By Sergio Garcia Hernandez
BOGOTA, Colombia (AA) – Financial experts do not usually wait to decide on money — they anticipate and the effects of a particular political event may have on world markets.
The recent signing of a "phase one" agreement between the U.S. and China, which slows down or at least suspends the so-called trade war, is part of those anticipated events.
According to several financial and economic analysts, it was taken for granted by markets.
Since the end of 2019, the Latin American market had been anticipating possible low trade tensions between the two major world economic powers. That is why the most crucial effects of the agreement, signed Wednesday, would have been foreseen since December.
Felipe Campos, manager of strategies and investigations at Alianza Group — a fiduciary and commission agency, told Anadolu Agency that markets did perceive in advance the effects of an agreement suspending the trade war.
In Latin America, the main effect of the brake on the trade dispute was the revaluation of the region's currencies, which became evident with a drop in the value of the dollar last December, said the analyst.
For that reason, he affirms that any other consequence of the agreement, after its, would be "very limited."
"The dollar has already dropped its value quite a lot and I don't think that with the signing there will be any additional impacts," Campos said.
According to the analyst, since the end of last year, the world's stock markets, including Latin America's, had also taken into account that China and the U.S. would not escalate their trade dispute.
The stock market would have already had its rise in Latin America due to the end of tensions between the two powers and its eventual share price in the coming months would be associated with other events, such as the next presidential elections in the United States.
"Election years are good, but they are very volatile in the United States and that is reflected in Colombia. The issue of the global economic slowdown also generates noise that can affect oil prices," he said.
The expert also said he does not believe there will be a reactivation of trade in Latin America on behalf of the recent agreement unless Washington and Beijing enter into the second phase of negotiations and accept forceful tariff reductions on goods.
The trade war halt was not the only issue that allowed Latin American currencies to gain value at the end of 2019, according to Campos.
Several events led to the recovery of trade and stop currency devaluation in Latin America, such as the Federal Reserve's decision to keep interest rates unchanged, the announcement of a plebiscite that ended Chile popular uprising and the small cuts in OPEC oil production,
"I think all these elements helped the risky assets at the end of the year, especially to developed country's stock markets than emerging countries, but let's say they all benefited from it," said Campos.

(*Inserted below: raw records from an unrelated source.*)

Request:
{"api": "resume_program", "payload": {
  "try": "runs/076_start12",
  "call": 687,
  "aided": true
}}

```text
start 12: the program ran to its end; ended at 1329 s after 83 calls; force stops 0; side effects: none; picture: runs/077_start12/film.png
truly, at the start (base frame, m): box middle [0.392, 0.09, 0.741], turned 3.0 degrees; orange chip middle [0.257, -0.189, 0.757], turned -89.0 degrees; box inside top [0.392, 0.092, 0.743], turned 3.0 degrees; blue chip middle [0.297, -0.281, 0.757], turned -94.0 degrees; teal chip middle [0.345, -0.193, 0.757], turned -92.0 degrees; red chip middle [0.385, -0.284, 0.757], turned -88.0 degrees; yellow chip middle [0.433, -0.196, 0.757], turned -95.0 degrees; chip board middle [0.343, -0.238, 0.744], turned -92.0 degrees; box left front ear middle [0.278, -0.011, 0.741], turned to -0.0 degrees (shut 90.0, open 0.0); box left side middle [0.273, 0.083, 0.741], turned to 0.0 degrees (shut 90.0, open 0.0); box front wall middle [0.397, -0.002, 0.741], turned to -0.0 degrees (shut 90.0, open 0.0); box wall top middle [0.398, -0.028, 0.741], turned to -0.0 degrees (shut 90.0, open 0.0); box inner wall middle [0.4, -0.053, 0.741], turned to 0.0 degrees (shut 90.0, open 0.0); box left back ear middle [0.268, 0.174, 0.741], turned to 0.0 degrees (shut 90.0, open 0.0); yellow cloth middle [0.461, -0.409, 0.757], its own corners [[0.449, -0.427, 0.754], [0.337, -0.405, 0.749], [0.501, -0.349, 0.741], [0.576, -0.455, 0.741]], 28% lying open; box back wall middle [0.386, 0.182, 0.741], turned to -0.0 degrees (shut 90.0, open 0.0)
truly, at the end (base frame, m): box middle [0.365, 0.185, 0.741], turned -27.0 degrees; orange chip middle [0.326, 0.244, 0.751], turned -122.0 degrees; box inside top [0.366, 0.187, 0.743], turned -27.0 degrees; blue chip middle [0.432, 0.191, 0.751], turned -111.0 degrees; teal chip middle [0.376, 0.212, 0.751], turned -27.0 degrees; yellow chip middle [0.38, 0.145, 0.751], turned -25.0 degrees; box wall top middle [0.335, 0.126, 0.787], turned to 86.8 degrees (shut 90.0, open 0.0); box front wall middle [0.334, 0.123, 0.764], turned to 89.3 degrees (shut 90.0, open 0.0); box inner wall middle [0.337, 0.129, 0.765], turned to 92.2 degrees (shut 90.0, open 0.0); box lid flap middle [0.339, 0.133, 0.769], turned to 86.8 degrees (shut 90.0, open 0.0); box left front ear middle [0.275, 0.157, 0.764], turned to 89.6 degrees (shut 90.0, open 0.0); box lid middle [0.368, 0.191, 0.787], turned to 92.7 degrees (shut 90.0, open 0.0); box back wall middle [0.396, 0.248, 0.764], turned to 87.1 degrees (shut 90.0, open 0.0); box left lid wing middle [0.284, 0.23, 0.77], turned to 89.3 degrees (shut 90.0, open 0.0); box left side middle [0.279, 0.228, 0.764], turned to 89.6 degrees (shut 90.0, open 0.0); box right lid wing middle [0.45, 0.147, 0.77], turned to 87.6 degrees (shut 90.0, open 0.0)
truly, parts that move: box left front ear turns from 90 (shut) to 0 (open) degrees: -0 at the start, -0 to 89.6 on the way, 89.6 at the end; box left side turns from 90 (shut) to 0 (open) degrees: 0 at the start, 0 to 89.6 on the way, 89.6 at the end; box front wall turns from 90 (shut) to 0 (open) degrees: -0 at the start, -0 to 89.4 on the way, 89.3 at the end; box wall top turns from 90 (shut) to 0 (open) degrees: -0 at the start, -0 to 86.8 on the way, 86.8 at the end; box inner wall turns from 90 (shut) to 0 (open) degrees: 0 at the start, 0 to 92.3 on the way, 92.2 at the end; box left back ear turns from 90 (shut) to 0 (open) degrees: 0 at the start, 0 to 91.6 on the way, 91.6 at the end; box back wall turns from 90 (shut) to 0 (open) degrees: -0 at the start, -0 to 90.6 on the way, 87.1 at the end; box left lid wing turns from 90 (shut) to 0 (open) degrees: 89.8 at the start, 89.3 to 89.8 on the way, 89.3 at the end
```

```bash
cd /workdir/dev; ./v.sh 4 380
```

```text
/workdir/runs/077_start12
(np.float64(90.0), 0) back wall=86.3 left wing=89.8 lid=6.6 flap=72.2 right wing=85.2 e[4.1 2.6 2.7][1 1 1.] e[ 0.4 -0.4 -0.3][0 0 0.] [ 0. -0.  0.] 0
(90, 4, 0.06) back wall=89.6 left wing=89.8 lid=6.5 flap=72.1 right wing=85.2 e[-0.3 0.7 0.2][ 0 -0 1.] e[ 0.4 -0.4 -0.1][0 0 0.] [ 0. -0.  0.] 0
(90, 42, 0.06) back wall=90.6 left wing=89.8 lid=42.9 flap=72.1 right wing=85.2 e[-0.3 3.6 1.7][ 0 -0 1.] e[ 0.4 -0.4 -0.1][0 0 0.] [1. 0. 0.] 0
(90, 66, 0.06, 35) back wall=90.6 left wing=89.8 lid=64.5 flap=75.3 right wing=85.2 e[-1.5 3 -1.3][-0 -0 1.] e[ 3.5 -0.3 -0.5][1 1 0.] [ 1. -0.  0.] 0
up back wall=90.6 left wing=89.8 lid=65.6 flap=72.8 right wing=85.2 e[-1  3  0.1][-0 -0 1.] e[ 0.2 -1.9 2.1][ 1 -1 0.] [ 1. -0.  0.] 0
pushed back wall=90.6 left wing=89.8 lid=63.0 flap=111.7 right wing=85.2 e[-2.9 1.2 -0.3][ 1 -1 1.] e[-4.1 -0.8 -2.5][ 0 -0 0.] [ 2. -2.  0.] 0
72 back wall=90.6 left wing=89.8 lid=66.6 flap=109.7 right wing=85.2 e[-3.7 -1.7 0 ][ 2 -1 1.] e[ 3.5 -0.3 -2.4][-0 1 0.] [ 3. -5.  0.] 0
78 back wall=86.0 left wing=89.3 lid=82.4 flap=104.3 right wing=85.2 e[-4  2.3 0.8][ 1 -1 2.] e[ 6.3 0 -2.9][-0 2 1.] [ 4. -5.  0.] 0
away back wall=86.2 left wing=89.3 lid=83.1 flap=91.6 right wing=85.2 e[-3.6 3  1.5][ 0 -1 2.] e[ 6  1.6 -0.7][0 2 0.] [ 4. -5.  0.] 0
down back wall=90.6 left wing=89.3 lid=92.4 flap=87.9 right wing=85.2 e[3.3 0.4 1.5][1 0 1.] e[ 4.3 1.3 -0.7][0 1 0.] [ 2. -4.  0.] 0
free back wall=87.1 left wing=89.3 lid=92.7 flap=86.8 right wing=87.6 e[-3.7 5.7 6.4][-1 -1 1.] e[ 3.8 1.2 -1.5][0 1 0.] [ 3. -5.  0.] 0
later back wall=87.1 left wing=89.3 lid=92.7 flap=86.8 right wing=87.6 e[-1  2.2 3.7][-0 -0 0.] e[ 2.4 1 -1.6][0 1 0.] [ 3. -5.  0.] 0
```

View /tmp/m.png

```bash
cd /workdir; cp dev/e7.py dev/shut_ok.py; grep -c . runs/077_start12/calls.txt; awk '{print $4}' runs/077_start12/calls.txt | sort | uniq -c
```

The U.S. and China signed a "phase one" trade deal Wednesday that marks a major milestone in the more than two-year trade war between the world's top two economies.
The trade war has rattled global markets on fears it could spark a global slowdown.
At issue for Washington is a lopsided trade imbalance with China — the U.S. had a $378.6 billion trade deficit with China in 2018, according to the Office of the U.S. Trade Representative — as well as concerns over intellectual property theft, including what the Trump administration says is Beijing's policy of forced technology transfer.
China agreed "to make significant reforms" as part of the deal, including enhancing intellectual property protections and ending forced technology transfer, according to the White House, which said China further promised to make "substantial" purchases of American goods and services "in the coming years."
The agreement establishes a mechanism for the parties to resolve disputes during its implementation.
Trump imposed wave after wave of U.S. tariffs on Chinese goods and China has responded in kind. To date, the U.S. has imposed tariffs on roughly $360 billion in Chinese imports.
Trump maintained U.S. tariffs would remain in place until a final deal with China is reached "because otherwise, we have no cards left to negotiate with."
Ahead of the agreement's formal signing, the Treasury Department dropped China on Tuesday from its list of currency manipulators.
Instead of being treated as a currency manipulator, China is now on a "monitoring list" of U.S. trade partners that "merit close attention." The list includes Germany, Ireland, Italy, Japan, South Korea, Malaysia, Singapore, Switzerland and Vietnam.